Неопознанный взрыв - Карасик Аркадий. Страница 77

— После того, как навестишь тетю — приедешь?

— Обязательно… Но если обманете — не увидите. Лучше ночевать на вокзале, чем под одной крышей с обманщиком.

И ведь сдержит слово — исчезнет… Ну, и черт с ней, пусть исчезает, но после того, как он её попробует. Подумаешь, краса заморская, палка с бугорками грудей и бедер… Мало ли побывало под ним настоящих красавиц, та же ныне покойная Стелла Салова.

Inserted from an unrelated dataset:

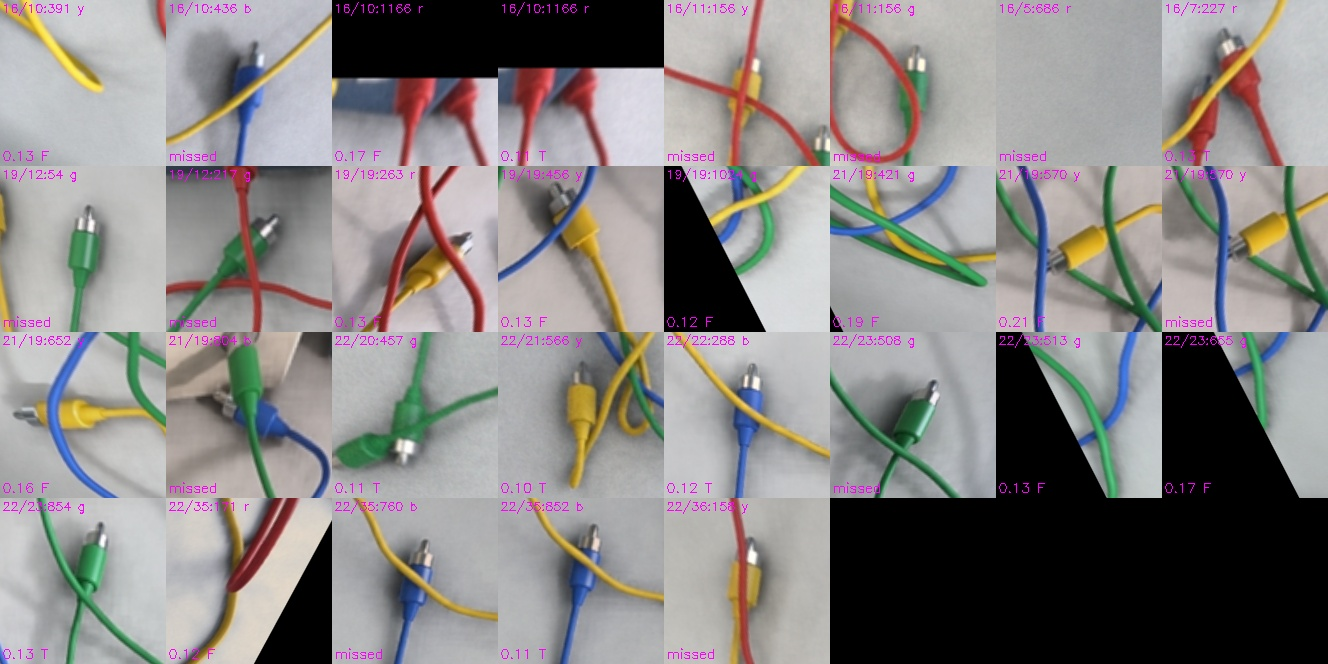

Приворожила его «первоклашка», что ли?

Пудель внутренне все ещё колебался, но непослушный голосу рассудка язык, развязанный таблетками плешивого, уже заработал.

— Неподалеку от военного санатория «Кратово» — автобусная остановка «Дачи»… Рядом — коттеджный поселок… Пятый особняк…

Открылся и сразу стало легче. Теперь он имеет право не просить — требовать теплоты и нежности, горячих признаний и сладостных всхлипываний.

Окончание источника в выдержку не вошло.